Temps started out at 59.7(F) (I wore a sweatshirt and was still chilled during the walk from the house to the garage) and reached 77.7 with sun and a breeze. It was cool enough this morning that I wore a scarf and pair of light gloves on my walk around the park, but by afternoon the temps were perfect. That’s pretty much my ideal.


Mom Update:

Mom was doing well today. more back here )
sovay: (Sovay: David Owen)
sovay ([personal profile] sovay) wrote2025-07-19 05:38 am

We rented a glass-bottom boat, we got farther from shore

Obviously I am not at Readercon, but on the other hand I may have fixed our central air: it required a new filter, a section of insulation, and a quantity of aluminum tape, but the temperature in the apartment has in fact followed the thermostat down for the first time all week. Fingers crossed that it stays that way.

Although its state-of-the-art submarine is nuclear-powered and engaged in the humanitarian mission of planting a chain of seismometers around the sunken hotspots of the globe, Around the World Under the Sea (1966) plays so much like a modernized Verne mash-up right down to its trick-photographed battle with a giant moray eel and its climactic ascent amid the eruption of a newly discovered volcano that it should not be faulted for generally shorting its characters in favor of all the techno-oceanography, but Keenan Wynn grouches delightfully as the specialist in deep-sea survival who prefers to spend his time playing shortwave chess in a diving bell at the bottom of the Caribbean and the script actually remembers it isn't Shirley Eaton's fault if the average heterosexual male IQ plummets past the Marianas just because she's inhaled in its vicinity, but the MVP of the cast is David McCallum whose tinted monobrowline glasses and irritable social gracelessness would code him nerd in any era, but he's the grit in the philanthropy with his stake in a sunken treasure of transistor crystals and his surprise to be accused of cheating at chess when he designed and programmed the computer that's been making his moves for him. If the film of The Flight of the Phoenix (1965) had not made its inspired change in the nationality of its aeronautical engineer, McCallum could have knocked the part out of the park. "No, you don't get one," he almost gets the last word, distributing his sole precious handful of salvage among his fellow crew with the pointed exception of the captain played inevitably by Lloyd Bridges: "You blew the bloody submarine in half."
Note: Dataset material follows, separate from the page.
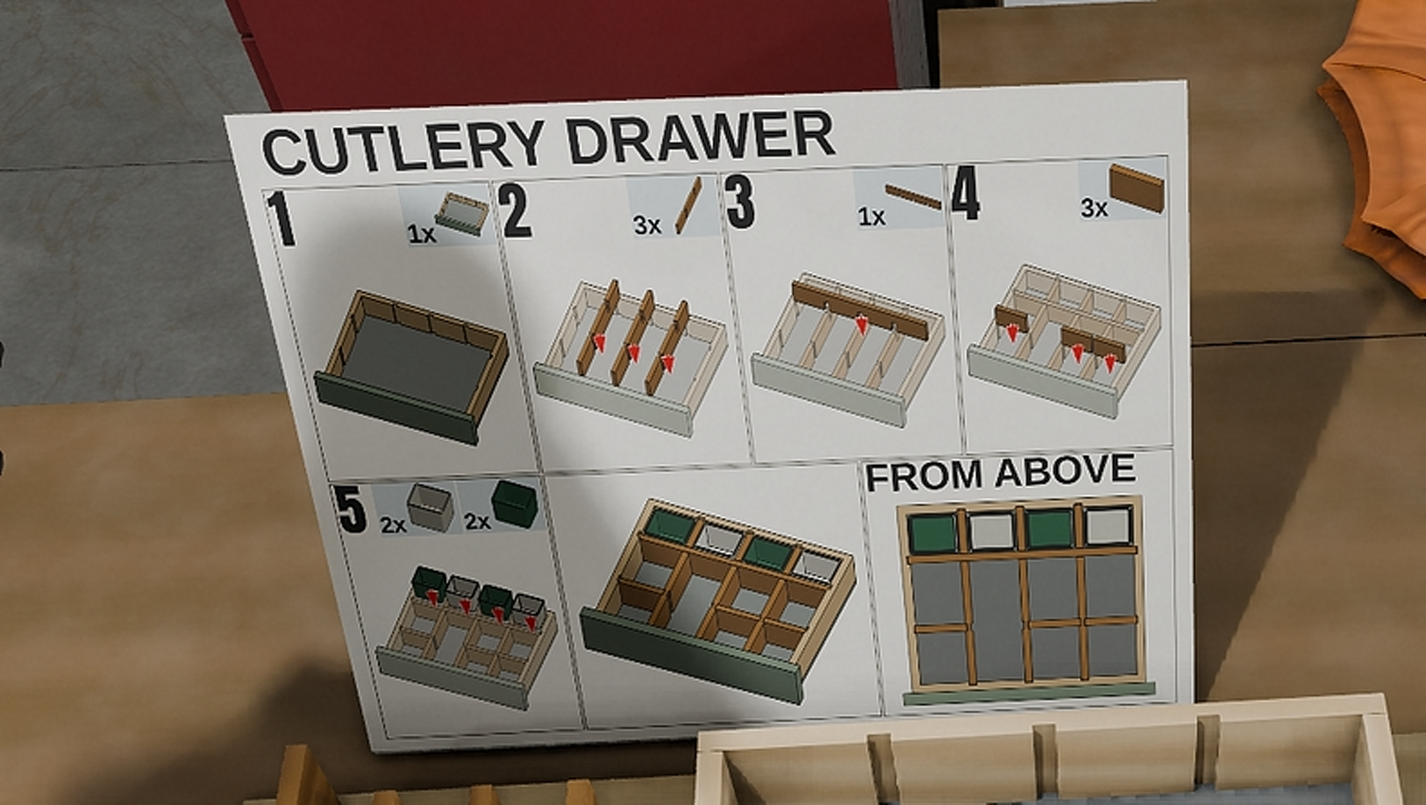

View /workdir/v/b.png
[personal profile] spatch and I have seen four films now by the husband-and-wife, director-and-editor team of Andrew L. and Virginia Stone and on the strength of Ring of Fire (1961), The Steel Trap (1952), The Decks Ran Red (1958), and just lately The Last Voyage (1960), the unifying theme of their pictures looks like pulp logistics. So far the standout has been the nail-biter noir of The Steel Trap, whose sprung ironies depend on an accumulation of individually trivial hitches in getting from L.A. to Rio that under less criminal circumstances would mount to planes-trains-and-automobiles farce, but Ring of Fire incorporates at least two real forest fires into its evacuation of a Cascadian small town, The Decks Ran Red transplants its historical mutiny to the modern engine room of a former Liberty ship, and The Last Voyage went the full Fitzcarraldo by sinking the scrap-bound SS Île de France after first blowing its boiler through its salon and smashing its funnel into its deckhouse without benefit of model work. The prevailing style is pedal-to-the-metal documentary with just enough infill of character to keep the proceedings from turning to clockwork and a deep anoraky delight in timetables and mechanical variables. Eventually I will hit one of their more conventional-sounding crime films, but until then I am really enjoying their clinker-built approach to human interest. Edmond O'Brien as the second engineer of the doomed SS Claridon lost his father on the Titanic, a second-generation trauma another film could have built an entire arc out of, and the Stones care mostly whether he's as handy with an acetylene torch as all that.

We were forty-four minutes into Dr. Kildare's Strange Case (1940) before anything remotely strange occurred beyond an impressive protraction of soap and with sincere regrets to Lew Ayres, I tapped out.